That means the same area of forest doesn’t need to burn every year, or even every ten years. In fact, Johnstone said a forest can withstand not having a fire for about 100 years before it starts to deteriorate. But because there’s so much vegetation in northern Canada, some areas can go that long without being hit by a wildfire. She said areas that have recently burned are less likely to burn again for about the next three decades.
Fires also allow pine cones to release their seeds, Johnstone explained. The sealed cones heat up and slowly open in the year after the blaze, releasing a large amount of seeds that become the new crop of trees.

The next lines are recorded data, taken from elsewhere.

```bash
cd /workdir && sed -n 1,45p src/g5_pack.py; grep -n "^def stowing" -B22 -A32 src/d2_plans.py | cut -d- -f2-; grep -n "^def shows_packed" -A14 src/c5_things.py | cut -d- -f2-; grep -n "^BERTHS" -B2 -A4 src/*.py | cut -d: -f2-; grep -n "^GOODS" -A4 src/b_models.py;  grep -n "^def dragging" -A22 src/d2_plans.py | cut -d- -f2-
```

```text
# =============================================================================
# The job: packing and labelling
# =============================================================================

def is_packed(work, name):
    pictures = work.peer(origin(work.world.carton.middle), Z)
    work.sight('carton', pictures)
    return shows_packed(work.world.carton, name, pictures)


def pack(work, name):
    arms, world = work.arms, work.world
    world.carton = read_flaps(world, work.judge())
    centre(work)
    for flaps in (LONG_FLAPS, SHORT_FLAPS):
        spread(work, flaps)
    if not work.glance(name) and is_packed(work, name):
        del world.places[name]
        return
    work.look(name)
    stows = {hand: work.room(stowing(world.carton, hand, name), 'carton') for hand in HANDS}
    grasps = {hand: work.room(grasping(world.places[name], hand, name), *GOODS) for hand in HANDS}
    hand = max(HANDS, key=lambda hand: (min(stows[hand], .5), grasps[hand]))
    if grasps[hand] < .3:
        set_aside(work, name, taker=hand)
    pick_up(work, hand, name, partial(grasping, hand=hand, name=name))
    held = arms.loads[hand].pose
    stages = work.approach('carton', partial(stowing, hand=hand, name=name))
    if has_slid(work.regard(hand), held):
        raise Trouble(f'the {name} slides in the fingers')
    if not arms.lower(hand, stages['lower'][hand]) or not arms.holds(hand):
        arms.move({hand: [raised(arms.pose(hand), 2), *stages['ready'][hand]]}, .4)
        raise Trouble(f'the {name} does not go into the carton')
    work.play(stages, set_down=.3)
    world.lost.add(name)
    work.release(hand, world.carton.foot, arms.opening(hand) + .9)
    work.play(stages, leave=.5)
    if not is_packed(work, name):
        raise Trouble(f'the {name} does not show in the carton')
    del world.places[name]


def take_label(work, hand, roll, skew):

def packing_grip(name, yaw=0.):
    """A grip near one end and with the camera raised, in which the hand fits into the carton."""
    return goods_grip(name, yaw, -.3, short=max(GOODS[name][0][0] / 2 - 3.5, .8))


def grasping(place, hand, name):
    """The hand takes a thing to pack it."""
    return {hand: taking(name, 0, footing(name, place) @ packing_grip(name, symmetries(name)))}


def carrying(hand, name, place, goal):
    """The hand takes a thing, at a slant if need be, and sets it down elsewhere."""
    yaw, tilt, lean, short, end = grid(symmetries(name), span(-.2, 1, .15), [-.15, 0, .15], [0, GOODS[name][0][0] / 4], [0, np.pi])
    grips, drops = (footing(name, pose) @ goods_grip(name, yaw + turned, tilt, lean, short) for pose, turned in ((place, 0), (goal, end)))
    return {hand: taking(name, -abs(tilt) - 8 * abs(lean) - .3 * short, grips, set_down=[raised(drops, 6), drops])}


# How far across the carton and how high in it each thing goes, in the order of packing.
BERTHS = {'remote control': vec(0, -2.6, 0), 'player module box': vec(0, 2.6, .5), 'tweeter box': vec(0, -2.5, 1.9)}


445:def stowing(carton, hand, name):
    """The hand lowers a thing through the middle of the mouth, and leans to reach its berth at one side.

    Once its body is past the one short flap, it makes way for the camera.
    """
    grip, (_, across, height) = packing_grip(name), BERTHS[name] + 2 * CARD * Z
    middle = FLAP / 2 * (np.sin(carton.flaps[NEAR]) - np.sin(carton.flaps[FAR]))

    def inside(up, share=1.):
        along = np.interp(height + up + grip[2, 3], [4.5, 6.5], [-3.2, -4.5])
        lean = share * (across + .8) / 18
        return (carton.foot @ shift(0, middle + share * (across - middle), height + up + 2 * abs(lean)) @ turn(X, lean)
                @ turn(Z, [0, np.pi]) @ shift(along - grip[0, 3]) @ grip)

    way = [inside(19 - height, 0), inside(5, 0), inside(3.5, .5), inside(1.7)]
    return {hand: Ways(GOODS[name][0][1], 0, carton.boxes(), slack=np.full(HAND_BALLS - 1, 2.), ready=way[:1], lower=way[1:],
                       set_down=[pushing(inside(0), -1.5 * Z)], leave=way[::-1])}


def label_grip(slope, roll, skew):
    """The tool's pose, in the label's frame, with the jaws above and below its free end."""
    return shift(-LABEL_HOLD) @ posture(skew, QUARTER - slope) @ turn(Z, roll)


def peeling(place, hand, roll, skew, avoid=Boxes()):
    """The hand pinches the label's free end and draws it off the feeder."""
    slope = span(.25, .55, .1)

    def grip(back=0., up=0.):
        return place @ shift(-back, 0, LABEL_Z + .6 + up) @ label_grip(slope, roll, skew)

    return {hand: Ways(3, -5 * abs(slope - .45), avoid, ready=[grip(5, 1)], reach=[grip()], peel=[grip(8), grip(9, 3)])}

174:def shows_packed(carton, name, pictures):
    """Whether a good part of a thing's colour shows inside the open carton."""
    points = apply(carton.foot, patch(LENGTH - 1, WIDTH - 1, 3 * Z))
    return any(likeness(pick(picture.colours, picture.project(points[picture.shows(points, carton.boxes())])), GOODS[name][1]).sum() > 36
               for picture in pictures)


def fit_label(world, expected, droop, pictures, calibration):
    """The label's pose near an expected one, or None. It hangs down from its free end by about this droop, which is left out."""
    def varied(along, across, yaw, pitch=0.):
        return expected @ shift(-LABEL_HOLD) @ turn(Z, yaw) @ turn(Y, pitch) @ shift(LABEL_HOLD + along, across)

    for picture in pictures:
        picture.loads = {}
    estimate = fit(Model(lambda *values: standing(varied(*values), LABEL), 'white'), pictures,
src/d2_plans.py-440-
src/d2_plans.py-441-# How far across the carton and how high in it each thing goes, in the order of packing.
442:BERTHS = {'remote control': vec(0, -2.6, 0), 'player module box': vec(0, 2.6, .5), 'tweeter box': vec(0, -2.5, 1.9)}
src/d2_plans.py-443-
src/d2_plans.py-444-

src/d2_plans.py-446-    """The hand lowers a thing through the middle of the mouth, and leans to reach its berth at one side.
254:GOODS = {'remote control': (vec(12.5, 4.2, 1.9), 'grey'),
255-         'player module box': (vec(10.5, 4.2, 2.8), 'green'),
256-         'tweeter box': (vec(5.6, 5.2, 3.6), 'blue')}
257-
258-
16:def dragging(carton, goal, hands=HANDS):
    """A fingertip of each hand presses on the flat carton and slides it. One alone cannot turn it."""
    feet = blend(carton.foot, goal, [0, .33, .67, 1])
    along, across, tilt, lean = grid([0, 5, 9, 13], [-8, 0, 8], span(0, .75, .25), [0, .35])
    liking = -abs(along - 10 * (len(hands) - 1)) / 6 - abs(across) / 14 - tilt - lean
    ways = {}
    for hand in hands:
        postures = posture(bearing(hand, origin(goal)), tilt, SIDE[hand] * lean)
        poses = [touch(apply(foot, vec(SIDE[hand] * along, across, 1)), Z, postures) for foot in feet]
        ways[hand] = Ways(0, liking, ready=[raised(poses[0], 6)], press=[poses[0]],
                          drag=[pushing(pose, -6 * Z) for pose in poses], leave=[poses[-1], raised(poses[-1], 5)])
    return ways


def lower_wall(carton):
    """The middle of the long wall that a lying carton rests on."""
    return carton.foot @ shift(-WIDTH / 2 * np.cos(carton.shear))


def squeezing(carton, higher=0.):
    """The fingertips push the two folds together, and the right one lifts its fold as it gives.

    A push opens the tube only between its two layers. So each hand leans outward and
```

“New trees have a really hard time re-generating in the absence of fire,” she said, adding fires not only help spread the seeds but also clear out the forest floor so that they can grow.
Johnstone said a forest will regenerate within a decade, with conifers like spruce and pine taking closer to 20 years to reach the height of an average adult. While a scorched forest in its early years of regrowth may look unappealing, Johnstone said fire scars are a defining feature of our northern landscape. The habitat contains blueberries, morel mushrooms and shrubs that moose like to eat, and attracts new bird and insect species, she said.
“So if we didn’t have those young fire scars, we’d actually be missing out on a whole bunch of really important aspects of our ecosystems that we treasure.”
Not only are forest fires beneficial, Johnstone points out they’re also impossible to avoid. She said it’s important for people to consider that notion when building roads and communities in places like northern Saskatchewan.
“Understanding what we need to do to protect lives and property, but being prepared for more fire because it’s part of the way these systems work,” Johnstone said.
“Then we can be thinking about ways that we can live with fire.”